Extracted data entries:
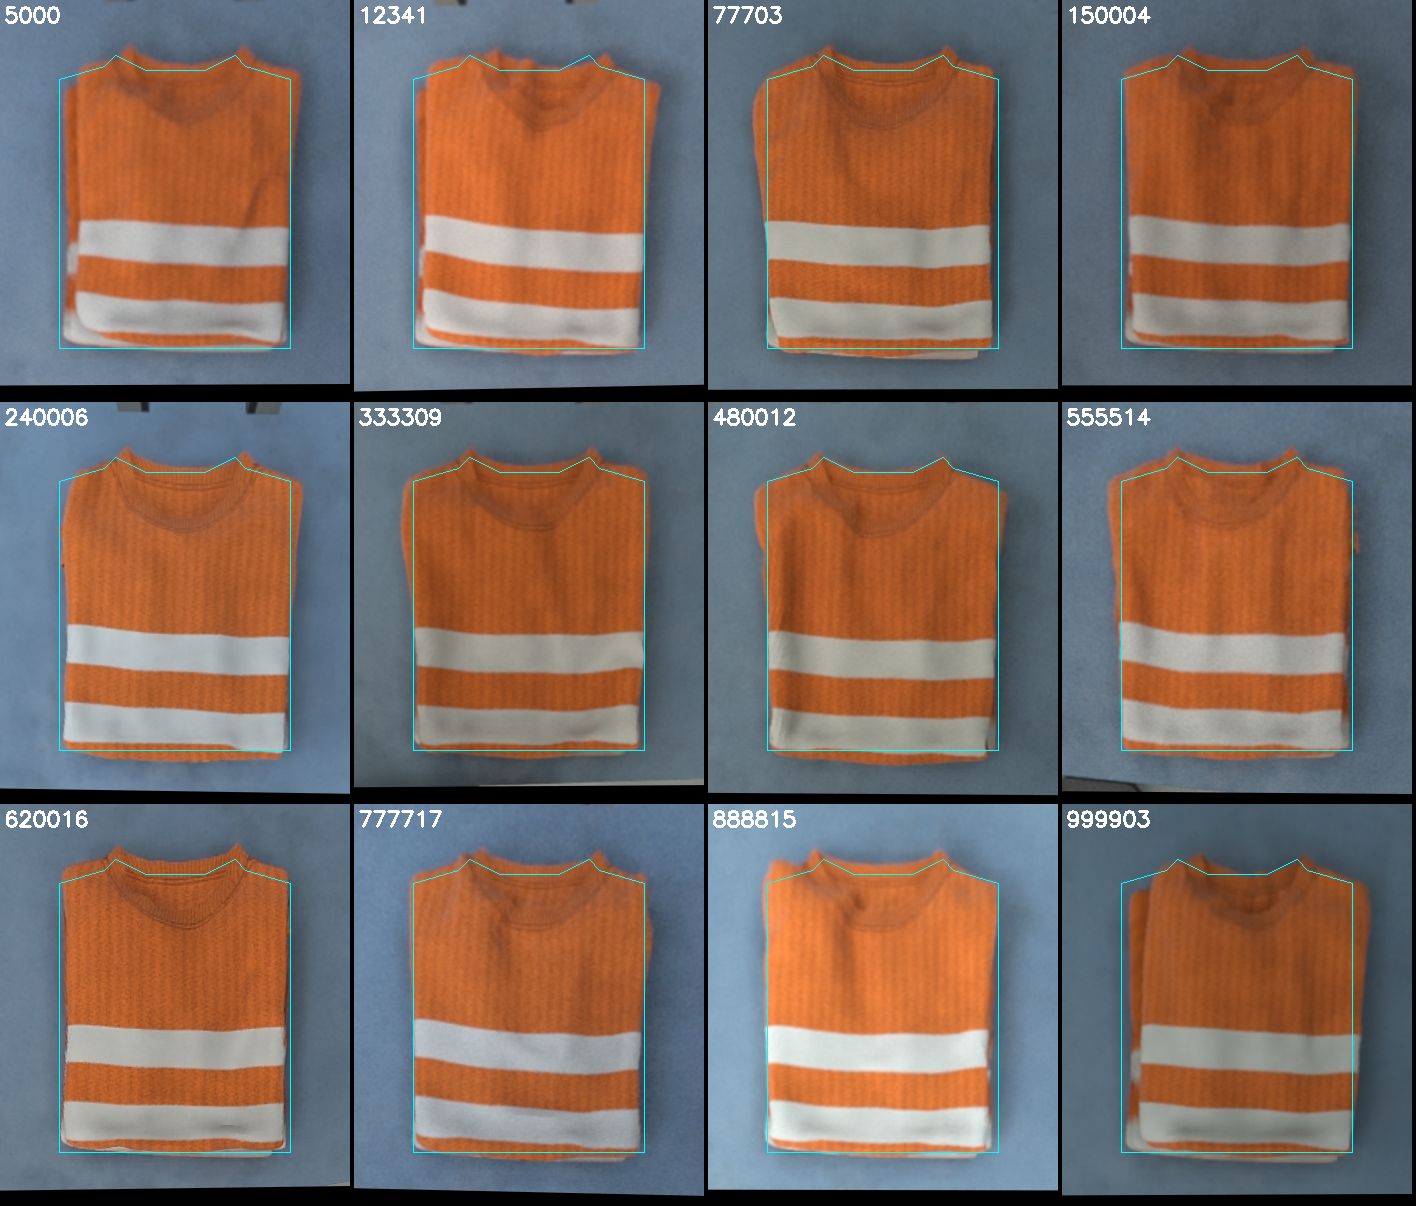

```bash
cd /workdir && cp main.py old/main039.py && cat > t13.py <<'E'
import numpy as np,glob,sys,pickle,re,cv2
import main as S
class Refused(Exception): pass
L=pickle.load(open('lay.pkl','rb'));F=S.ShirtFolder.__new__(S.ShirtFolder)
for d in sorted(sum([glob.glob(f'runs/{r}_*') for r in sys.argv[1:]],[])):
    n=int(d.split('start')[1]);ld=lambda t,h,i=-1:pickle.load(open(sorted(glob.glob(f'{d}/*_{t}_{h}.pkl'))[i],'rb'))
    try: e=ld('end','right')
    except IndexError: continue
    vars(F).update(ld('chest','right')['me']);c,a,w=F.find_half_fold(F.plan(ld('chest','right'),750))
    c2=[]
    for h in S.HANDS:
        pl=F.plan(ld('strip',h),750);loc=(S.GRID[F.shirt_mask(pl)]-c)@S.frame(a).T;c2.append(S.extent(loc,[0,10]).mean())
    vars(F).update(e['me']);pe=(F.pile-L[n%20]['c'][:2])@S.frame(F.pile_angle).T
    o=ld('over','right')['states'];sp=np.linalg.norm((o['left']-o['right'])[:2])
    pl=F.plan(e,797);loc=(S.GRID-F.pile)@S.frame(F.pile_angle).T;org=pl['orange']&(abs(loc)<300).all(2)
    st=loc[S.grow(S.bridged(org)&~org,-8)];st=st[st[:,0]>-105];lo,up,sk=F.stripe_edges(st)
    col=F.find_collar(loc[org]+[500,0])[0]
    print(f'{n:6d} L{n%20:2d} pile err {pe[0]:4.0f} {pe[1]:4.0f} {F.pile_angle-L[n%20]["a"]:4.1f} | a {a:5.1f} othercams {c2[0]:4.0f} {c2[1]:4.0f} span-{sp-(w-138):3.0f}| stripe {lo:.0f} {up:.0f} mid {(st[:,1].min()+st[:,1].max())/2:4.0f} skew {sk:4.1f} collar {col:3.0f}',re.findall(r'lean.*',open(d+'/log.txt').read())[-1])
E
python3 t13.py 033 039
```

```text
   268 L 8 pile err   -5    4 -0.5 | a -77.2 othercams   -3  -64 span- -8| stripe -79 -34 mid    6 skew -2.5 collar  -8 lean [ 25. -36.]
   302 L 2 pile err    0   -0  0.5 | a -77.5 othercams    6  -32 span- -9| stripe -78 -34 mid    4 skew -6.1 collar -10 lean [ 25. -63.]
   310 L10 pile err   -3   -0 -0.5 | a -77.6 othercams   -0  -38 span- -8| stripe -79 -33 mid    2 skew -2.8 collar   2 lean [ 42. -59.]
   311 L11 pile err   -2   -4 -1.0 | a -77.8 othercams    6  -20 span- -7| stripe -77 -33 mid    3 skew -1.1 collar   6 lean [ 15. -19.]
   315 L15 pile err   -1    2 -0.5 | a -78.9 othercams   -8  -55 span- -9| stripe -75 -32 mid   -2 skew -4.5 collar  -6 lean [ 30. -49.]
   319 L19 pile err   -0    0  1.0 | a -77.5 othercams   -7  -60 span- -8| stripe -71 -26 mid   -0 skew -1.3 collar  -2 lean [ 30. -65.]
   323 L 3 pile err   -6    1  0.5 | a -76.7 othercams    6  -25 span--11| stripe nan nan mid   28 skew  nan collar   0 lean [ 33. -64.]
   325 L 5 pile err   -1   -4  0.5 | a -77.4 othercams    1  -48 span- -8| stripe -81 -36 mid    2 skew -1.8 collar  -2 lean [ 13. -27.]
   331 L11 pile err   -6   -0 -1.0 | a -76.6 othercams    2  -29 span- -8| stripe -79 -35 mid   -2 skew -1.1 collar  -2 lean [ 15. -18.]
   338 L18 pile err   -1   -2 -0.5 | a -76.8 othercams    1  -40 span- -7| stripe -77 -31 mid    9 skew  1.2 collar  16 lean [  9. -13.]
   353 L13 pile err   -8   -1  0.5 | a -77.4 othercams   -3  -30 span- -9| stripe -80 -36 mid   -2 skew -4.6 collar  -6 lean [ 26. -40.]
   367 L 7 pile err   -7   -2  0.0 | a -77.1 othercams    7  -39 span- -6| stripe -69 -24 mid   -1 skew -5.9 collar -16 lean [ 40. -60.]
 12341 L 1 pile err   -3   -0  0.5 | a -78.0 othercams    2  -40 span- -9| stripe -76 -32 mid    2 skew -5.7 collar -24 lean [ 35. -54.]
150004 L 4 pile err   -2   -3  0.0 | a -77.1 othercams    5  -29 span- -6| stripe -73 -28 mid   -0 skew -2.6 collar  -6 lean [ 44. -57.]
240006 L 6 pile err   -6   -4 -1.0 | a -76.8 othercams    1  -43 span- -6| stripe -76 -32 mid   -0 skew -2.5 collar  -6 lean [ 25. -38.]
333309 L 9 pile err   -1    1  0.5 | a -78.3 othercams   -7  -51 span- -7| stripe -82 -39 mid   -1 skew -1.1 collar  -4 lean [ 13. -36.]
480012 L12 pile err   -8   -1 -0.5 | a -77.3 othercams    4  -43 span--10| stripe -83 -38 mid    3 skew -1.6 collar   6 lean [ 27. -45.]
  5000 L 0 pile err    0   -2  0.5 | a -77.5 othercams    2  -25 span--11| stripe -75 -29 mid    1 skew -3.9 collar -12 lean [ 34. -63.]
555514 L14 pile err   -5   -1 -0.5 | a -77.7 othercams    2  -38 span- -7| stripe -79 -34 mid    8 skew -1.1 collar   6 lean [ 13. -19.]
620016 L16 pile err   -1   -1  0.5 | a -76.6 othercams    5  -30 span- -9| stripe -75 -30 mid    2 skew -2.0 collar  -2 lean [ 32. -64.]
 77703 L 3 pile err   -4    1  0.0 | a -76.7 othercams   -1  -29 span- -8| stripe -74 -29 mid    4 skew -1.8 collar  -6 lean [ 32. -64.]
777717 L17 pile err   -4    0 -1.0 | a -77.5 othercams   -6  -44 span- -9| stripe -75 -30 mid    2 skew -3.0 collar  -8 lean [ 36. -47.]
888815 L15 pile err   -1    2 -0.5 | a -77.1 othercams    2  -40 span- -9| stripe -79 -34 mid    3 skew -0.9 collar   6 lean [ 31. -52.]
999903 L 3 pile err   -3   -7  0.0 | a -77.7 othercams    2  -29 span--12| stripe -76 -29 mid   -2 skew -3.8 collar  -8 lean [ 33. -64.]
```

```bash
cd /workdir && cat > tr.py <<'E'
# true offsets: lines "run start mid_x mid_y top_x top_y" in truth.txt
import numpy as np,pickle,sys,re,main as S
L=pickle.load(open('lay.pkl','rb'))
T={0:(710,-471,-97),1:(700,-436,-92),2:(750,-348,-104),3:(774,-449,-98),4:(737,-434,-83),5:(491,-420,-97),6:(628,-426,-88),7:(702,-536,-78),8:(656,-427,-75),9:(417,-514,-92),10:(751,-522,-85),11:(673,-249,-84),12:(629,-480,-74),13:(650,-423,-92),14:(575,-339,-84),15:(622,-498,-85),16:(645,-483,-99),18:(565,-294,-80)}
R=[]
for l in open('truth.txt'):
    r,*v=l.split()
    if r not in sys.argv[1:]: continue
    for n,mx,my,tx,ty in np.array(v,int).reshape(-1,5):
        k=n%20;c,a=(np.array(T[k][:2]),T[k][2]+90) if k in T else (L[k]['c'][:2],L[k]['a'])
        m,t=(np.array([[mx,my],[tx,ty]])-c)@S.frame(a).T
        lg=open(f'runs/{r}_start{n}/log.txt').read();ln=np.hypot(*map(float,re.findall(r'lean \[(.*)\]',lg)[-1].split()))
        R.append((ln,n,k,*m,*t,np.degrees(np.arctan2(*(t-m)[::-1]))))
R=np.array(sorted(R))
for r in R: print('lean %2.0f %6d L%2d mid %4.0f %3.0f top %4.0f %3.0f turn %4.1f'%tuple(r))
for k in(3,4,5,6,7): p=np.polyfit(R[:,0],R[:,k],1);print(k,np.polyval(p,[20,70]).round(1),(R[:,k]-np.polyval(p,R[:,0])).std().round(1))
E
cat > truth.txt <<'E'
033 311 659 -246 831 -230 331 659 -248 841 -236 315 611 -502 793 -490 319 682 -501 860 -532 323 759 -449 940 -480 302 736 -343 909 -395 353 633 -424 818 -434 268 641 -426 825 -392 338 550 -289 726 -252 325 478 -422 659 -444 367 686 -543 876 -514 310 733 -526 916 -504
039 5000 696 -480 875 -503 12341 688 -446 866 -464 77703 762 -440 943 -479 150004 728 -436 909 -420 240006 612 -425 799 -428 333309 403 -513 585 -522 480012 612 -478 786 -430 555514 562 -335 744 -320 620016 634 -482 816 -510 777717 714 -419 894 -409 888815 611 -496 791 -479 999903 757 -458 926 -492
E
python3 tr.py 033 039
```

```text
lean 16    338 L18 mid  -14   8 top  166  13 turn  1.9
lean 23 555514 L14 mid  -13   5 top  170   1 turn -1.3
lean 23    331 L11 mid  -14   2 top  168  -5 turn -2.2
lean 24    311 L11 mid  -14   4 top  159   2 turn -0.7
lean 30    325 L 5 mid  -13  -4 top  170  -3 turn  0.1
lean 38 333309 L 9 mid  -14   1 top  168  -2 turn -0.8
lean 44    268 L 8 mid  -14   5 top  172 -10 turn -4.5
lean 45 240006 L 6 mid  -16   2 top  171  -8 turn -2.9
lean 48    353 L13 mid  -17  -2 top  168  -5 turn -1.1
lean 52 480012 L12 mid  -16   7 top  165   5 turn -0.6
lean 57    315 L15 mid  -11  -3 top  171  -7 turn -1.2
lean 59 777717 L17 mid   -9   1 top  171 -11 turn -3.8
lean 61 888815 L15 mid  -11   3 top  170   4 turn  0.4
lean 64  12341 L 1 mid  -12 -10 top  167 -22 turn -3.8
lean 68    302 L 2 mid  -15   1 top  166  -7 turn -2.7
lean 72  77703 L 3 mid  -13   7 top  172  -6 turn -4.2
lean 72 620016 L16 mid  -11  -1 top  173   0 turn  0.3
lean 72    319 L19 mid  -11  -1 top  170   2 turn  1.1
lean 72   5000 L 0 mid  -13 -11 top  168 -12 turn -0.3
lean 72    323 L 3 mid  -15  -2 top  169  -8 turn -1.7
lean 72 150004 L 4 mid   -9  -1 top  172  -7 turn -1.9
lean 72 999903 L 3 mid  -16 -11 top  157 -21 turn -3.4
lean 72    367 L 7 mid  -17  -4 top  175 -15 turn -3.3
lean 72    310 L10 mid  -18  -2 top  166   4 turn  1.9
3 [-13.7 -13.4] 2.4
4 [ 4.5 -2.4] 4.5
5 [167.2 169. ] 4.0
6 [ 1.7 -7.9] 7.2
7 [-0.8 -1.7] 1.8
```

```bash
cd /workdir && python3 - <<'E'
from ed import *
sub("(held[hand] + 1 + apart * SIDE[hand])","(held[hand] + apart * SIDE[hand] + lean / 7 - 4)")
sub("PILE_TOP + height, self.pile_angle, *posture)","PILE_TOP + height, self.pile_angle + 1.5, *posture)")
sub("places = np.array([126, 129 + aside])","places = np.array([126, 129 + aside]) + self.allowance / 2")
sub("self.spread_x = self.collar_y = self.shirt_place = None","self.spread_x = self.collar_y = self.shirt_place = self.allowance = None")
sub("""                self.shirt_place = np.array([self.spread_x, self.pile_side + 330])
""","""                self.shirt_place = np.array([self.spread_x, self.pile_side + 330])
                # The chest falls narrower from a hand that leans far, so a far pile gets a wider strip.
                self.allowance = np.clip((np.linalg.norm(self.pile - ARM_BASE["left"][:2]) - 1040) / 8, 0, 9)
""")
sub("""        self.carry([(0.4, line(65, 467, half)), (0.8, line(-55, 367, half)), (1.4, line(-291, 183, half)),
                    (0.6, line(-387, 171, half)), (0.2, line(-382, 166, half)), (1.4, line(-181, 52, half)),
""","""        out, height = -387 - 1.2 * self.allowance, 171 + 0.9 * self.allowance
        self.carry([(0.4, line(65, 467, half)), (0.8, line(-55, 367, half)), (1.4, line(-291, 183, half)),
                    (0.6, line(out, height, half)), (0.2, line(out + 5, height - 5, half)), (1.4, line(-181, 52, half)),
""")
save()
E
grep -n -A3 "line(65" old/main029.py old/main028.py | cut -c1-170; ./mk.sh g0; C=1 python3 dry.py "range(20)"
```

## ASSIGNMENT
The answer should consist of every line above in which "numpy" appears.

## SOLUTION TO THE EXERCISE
import numpy as np,glob,sys,pickle,re,cv2
import numpy as np,pickle,sys,re,main as S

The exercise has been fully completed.